2025-04-17 Journal Entry
I haven’t written in a little while, and that’s fine since I’m very much in the process of Figuring Out my House, but I also miss morning pages and the sense of clarity and accomplishment they give me, so we should get back on that. I’m doing them without any headphones or music at the moment, and it’s strange to me the sound of my own fingers on the keyboard. The rest of the library sounds quiet in comparison, and I know that it’s only kinda loud because of how close I am – and otherwise Mac built-in keyboards are generally quite quiet anyways – but they still seem disruptively loud to me.
I have a guy aggressively trying to rent my house out, and I want to just ghost him but he did literally show up at my house the other day, so I kinda don’t want to do that. I’m thinking I just lie to him and say that it’s rented. Part of me is like vaguely concerned that I’ll get sued or whatever for housing discrimination, but also this dude is suspicious as fuck, literally showing up to my house, Thorne said he sent him a whole bunch of weird redacted information and so on. I’m all about privacy, but there’s a certain level at which you should expect the person renting you a house to know a decent amount about you, at least like your driver’s license information and income levels. And there’s another person considering the lease anyways, so that is what it is.
What else to say? I now need to find an apartment to rent, and quickly, so I’m just spamming people on Zillow. That’s what I really should be doing right now – responding to property managers – and I do have an appointment for tomorrow, but then again I also just know this whole process will be a headache. I’m gonna have to explain to everyone my financial situation, which is going to be non-standard and otherwise raise some eyebrows about the whole thing, but perhaps they’ll be understanding. Worst case, money solves all problems, and I think doing something interesting like offering to pay the whole year up front my assuage some concerns about my ability to rent the place. Most of these are like $800-$1000 a month, so dropping $12k to not have to think about it for a year sounds like a nice idea to me.

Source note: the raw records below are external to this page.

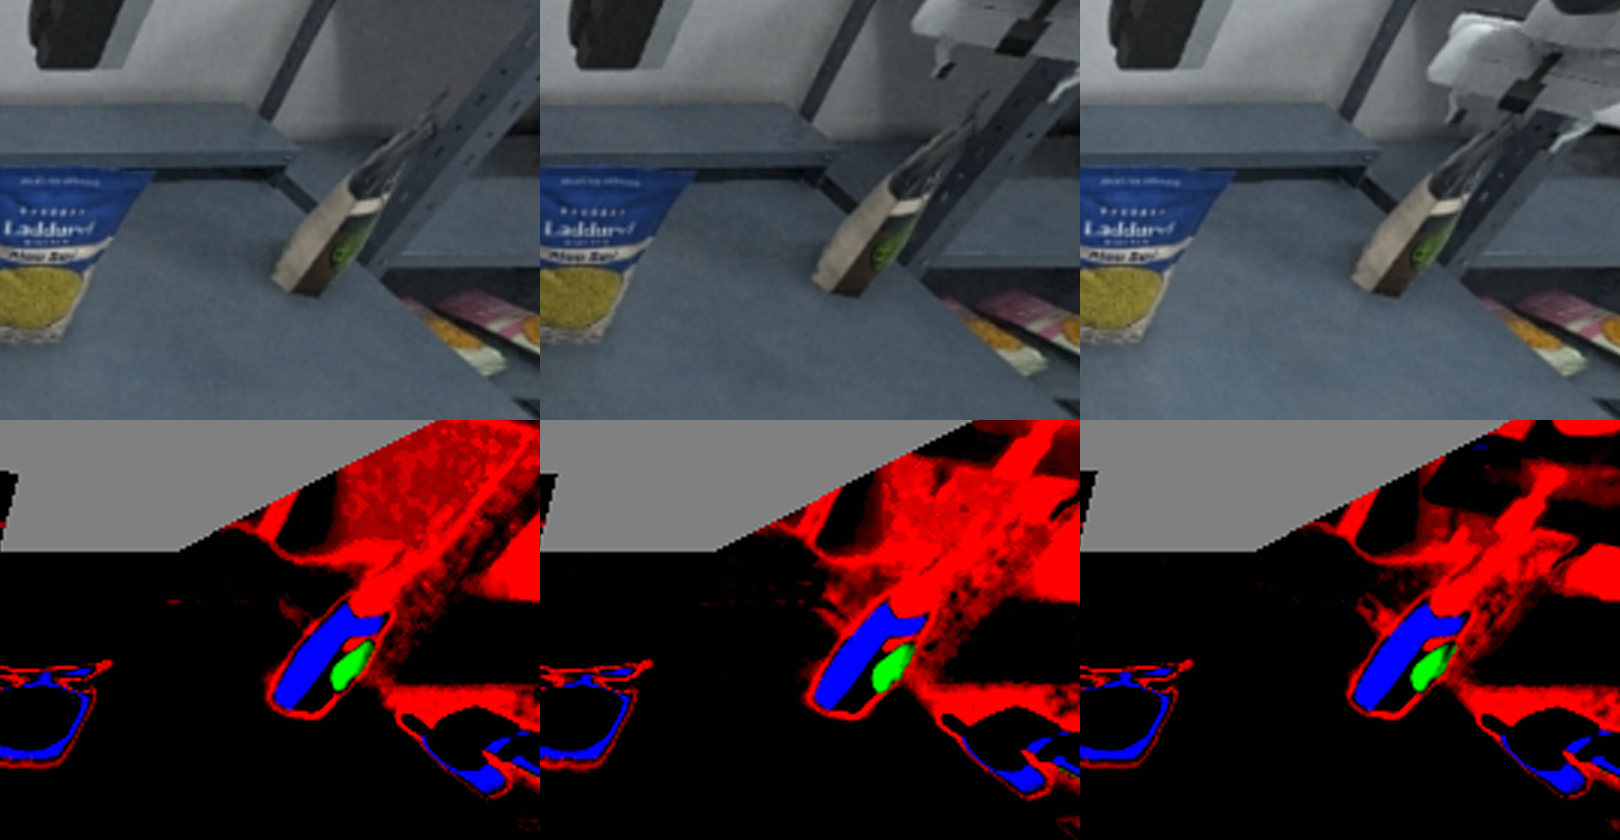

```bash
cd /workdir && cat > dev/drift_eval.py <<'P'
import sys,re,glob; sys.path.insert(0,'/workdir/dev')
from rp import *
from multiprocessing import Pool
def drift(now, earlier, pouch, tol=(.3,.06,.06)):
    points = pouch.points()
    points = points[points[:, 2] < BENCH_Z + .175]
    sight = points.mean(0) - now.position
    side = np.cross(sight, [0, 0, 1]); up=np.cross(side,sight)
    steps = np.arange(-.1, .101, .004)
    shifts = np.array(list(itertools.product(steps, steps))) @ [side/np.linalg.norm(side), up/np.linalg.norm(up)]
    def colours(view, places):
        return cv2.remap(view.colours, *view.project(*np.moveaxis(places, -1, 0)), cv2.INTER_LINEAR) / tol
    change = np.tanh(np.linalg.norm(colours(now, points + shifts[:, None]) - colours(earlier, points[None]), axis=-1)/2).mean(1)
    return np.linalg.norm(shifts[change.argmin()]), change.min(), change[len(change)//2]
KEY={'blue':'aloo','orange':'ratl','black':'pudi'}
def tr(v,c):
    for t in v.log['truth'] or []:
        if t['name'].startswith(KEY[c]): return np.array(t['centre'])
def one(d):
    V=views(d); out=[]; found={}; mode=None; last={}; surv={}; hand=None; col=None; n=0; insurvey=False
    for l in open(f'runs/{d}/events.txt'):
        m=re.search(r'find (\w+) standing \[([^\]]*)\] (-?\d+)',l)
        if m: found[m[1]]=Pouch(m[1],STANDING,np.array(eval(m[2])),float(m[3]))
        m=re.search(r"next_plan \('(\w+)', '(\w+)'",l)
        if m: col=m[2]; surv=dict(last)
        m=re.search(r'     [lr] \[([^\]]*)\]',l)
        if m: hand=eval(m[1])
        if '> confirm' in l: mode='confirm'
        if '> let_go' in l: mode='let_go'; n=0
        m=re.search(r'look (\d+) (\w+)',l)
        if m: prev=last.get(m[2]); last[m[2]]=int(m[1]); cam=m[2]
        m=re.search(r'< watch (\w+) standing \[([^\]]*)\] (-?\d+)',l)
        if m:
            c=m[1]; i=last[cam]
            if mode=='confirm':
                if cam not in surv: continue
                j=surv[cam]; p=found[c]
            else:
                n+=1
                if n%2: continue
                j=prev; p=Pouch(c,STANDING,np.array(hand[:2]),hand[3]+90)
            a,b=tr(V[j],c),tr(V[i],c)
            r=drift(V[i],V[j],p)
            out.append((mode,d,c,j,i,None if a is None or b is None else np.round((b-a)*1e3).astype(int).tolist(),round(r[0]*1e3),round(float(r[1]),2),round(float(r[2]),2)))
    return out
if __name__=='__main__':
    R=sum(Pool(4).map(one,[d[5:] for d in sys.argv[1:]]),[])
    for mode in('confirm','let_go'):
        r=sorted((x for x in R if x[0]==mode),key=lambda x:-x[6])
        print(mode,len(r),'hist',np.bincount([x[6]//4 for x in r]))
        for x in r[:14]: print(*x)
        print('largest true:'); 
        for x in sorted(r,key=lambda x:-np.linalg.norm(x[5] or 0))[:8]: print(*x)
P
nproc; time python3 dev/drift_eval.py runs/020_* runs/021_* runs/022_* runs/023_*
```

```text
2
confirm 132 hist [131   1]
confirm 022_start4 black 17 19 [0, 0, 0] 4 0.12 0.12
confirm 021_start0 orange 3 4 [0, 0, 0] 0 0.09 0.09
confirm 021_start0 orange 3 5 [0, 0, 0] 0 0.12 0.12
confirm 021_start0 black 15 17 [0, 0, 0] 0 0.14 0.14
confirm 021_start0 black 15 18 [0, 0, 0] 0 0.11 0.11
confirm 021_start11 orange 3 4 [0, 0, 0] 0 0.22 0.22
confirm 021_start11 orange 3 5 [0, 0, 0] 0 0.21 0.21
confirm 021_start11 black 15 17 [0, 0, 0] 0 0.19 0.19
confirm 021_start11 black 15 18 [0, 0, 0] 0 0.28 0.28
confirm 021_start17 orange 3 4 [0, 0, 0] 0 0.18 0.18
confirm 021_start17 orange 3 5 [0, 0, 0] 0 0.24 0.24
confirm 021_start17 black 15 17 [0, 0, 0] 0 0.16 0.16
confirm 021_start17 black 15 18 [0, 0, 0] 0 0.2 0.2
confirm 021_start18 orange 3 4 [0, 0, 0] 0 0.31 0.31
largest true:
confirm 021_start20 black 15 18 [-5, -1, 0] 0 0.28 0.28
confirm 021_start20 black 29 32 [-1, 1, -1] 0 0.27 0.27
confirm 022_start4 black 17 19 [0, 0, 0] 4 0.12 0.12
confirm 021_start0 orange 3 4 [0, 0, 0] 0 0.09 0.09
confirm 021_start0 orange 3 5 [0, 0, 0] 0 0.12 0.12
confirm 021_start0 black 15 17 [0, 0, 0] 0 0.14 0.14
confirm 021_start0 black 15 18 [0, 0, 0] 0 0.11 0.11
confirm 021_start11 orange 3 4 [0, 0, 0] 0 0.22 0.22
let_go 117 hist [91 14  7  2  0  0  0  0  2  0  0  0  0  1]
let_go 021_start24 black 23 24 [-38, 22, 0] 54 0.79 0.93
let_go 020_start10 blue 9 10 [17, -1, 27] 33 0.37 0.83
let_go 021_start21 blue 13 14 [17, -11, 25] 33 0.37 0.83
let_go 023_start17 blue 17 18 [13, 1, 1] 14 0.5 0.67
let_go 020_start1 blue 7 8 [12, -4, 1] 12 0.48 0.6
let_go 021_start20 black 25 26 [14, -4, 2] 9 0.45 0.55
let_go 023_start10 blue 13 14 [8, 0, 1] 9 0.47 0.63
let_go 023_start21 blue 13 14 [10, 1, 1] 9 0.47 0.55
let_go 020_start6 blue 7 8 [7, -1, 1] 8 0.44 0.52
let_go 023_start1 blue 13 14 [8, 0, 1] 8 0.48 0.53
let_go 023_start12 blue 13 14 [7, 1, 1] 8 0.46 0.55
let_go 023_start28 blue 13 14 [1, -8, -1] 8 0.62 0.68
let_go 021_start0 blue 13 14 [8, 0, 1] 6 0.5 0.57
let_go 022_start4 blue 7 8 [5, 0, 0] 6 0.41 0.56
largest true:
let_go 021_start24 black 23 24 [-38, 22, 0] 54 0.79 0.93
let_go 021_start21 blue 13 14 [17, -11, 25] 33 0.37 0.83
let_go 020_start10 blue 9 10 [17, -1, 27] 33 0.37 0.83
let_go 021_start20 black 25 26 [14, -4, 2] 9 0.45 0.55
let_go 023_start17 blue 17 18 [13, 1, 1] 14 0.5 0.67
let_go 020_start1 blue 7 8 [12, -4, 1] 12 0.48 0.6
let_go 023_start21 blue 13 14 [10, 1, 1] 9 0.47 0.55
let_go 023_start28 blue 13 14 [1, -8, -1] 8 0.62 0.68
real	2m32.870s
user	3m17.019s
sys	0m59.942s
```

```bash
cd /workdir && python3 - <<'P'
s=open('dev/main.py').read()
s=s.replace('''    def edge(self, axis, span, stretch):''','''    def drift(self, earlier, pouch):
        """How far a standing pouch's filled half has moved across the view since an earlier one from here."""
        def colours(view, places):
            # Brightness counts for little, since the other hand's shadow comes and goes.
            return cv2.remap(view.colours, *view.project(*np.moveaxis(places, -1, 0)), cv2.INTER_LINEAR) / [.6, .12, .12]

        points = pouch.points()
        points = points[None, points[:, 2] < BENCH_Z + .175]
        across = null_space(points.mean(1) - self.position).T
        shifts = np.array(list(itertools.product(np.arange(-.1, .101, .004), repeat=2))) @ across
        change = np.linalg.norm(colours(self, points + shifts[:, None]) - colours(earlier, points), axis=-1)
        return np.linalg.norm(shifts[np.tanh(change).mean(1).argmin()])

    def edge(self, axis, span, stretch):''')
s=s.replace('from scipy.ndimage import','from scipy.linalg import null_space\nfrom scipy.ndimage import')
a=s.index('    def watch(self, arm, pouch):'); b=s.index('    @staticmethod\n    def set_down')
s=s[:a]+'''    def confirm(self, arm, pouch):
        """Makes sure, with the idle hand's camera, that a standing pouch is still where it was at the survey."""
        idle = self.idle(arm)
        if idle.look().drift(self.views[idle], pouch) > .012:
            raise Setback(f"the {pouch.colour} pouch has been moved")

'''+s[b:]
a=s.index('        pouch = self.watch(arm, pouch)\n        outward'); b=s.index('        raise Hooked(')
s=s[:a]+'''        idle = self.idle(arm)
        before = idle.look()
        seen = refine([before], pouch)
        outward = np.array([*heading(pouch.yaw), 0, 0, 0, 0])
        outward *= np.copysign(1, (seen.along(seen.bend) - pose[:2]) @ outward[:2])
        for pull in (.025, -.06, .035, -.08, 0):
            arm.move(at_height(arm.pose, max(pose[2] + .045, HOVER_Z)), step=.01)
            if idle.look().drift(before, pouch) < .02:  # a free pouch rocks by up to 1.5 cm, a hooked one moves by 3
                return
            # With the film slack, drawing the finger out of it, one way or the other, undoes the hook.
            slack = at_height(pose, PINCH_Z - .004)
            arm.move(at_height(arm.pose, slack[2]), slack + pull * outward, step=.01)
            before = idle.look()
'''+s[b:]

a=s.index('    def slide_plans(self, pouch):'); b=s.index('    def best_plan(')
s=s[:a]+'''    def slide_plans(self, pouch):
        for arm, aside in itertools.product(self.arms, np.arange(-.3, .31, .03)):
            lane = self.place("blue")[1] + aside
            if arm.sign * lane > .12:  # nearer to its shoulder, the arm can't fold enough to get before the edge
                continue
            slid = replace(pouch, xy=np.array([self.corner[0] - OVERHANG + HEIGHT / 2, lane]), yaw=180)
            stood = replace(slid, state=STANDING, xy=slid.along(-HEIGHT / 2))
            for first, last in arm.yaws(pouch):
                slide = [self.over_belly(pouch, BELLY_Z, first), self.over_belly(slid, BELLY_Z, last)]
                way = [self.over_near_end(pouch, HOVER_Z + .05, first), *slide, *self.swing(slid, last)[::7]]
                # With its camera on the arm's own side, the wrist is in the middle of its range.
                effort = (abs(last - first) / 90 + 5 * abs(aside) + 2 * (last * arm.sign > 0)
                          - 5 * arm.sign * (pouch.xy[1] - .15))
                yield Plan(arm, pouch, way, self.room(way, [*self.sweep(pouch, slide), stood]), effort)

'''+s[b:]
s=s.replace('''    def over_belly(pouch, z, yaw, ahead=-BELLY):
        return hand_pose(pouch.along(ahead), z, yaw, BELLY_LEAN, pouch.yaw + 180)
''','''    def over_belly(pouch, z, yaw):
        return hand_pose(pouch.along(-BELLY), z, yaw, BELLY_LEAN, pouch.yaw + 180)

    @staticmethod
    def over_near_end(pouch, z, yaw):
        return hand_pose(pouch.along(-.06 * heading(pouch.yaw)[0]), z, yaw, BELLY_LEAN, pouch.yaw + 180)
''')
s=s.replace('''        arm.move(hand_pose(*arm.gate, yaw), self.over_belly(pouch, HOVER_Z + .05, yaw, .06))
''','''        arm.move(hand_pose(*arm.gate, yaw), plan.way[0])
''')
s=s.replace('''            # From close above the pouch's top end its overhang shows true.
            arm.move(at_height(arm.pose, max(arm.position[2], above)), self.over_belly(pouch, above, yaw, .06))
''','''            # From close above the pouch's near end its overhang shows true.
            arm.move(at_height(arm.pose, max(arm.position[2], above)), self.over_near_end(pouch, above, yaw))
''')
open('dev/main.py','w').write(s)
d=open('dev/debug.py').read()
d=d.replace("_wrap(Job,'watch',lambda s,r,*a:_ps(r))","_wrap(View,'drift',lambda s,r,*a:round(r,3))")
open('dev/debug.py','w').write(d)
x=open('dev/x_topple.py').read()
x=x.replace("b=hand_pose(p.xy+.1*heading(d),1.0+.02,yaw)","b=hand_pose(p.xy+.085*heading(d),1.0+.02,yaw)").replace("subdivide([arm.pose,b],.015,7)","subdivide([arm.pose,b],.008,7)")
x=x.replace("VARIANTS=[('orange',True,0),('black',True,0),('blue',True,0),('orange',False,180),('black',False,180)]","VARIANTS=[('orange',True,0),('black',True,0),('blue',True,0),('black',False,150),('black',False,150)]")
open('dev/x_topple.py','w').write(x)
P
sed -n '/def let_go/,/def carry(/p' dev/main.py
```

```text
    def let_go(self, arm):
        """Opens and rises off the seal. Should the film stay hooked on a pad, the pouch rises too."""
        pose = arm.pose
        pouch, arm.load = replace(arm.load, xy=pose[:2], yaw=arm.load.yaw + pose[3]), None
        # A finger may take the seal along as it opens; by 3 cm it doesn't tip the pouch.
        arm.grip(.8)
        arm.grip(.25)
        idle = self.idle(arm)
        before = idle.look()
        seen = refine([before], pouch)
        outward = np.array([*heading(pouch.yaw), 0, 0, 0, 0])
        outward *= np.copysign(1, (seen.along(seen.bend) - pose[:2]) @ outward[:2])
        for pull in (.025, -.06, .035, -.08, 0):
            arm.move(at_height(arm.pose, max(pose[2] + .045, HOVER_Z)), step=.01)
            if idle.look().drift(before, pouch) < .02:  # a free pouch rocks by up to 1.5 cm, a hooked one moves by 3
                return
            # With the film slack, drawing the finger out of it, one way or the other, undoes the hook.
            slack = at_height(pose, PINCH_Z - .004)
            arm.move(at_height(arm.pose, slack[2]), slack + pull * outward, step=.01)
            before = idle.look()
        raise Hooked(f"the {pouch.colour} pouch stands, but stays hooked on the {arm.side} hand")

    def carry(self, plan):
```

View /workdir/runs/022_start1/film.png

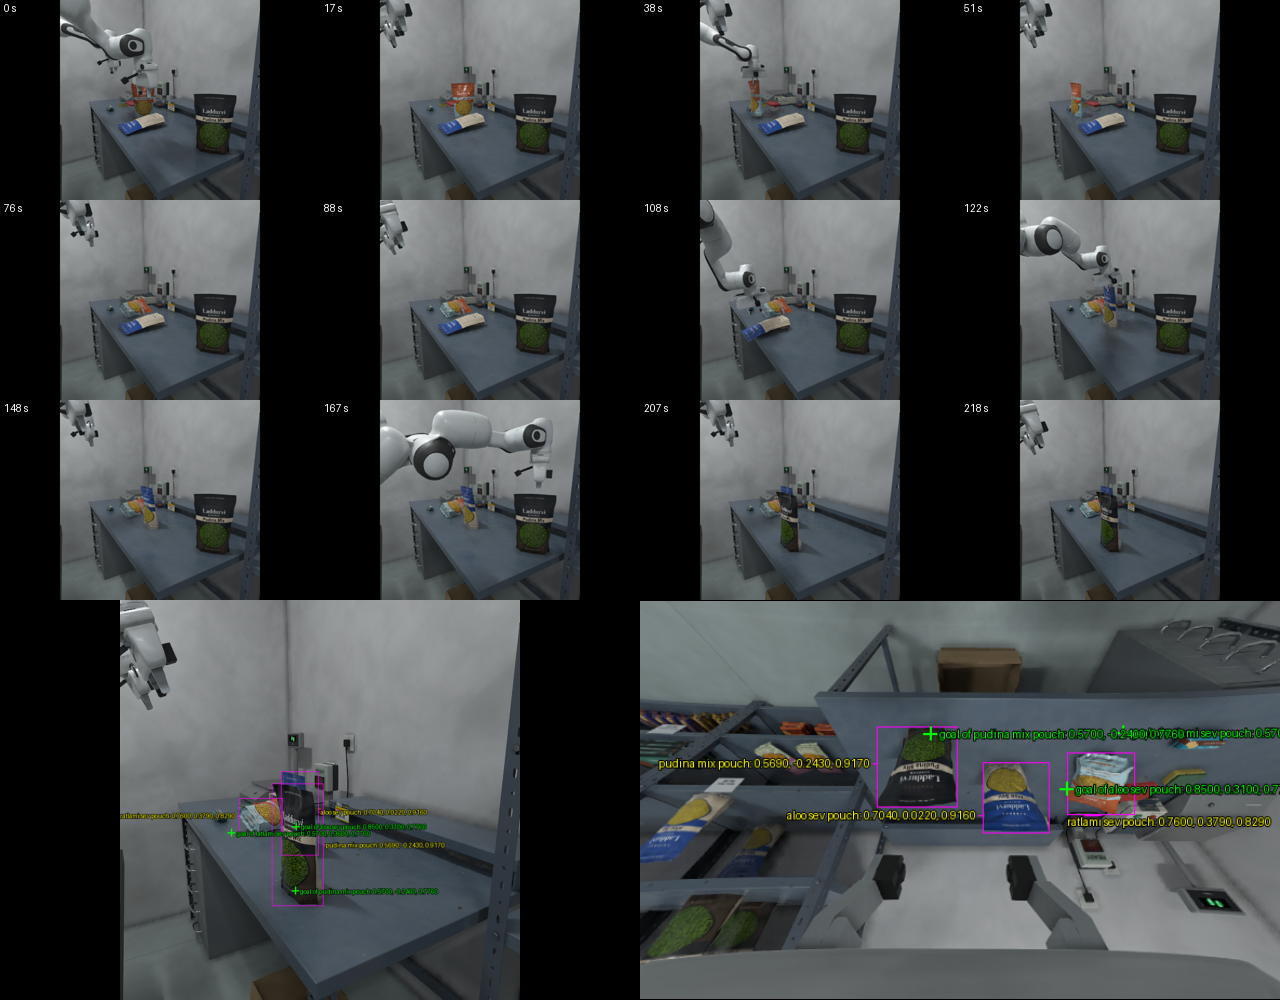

I really do feel kinda bad about not writing, but I think I do have pretty good reasons at the moment, which is that I would ideally like to have a place to live, if you know what I mean. After that, I want to get to outlining and all of that. I think I want some kind of multi-main-character sort of thing, and something to do with, I don’t know, this. This simultaneous smallness, the feebleness of the individual person, the way that we’re all going to die, that coupled with the unbridled infinite, the constant becoming of the world. That juggling those two things as part of the human attention feels at once the single most important thing we can do as well as the most difficult thing. How strange it is to be approaching this sort of thing at all. And that societally we’ve really lost that, I mean really lost it, the ability to see clearly and to take responsibility for our own actions in the world. There’s always our attempts at pushing morality outwards, onto our institutions and so on, institutions that we simultaeneously don’t trust and also entrust with being the caretakers of our moral stances. Legality as a purity test. But then it’s not just our relationship to the government but also to the church or to religious institutions, which we’ve broadly put aside – perhaps rightly, given their known corruption and power struggles and so on – but then also are unable to replace with any other meaningful moral system. Whatever other moral system we might acquire probably requires some kind of long, attenuated thinking and attention-paying. If we otherwise just wait to be told what is right and wrong, we’re simply rejecting, rejecting, rejecting, and in that we lose the ability to cling and to hold on to any sort of ideals or Righteousness or Something Good.
I don’t know what to do about all of that, but I can see a world in which someone must create the rules, must think through moral systems from scratch. Sonny Boy but with an adult trying to manage it all – someone to be whatever the mysterious old wheelchair’d guy does in that show. Someone to play the role of God or Overseer, of a shepherd to guide us all back home.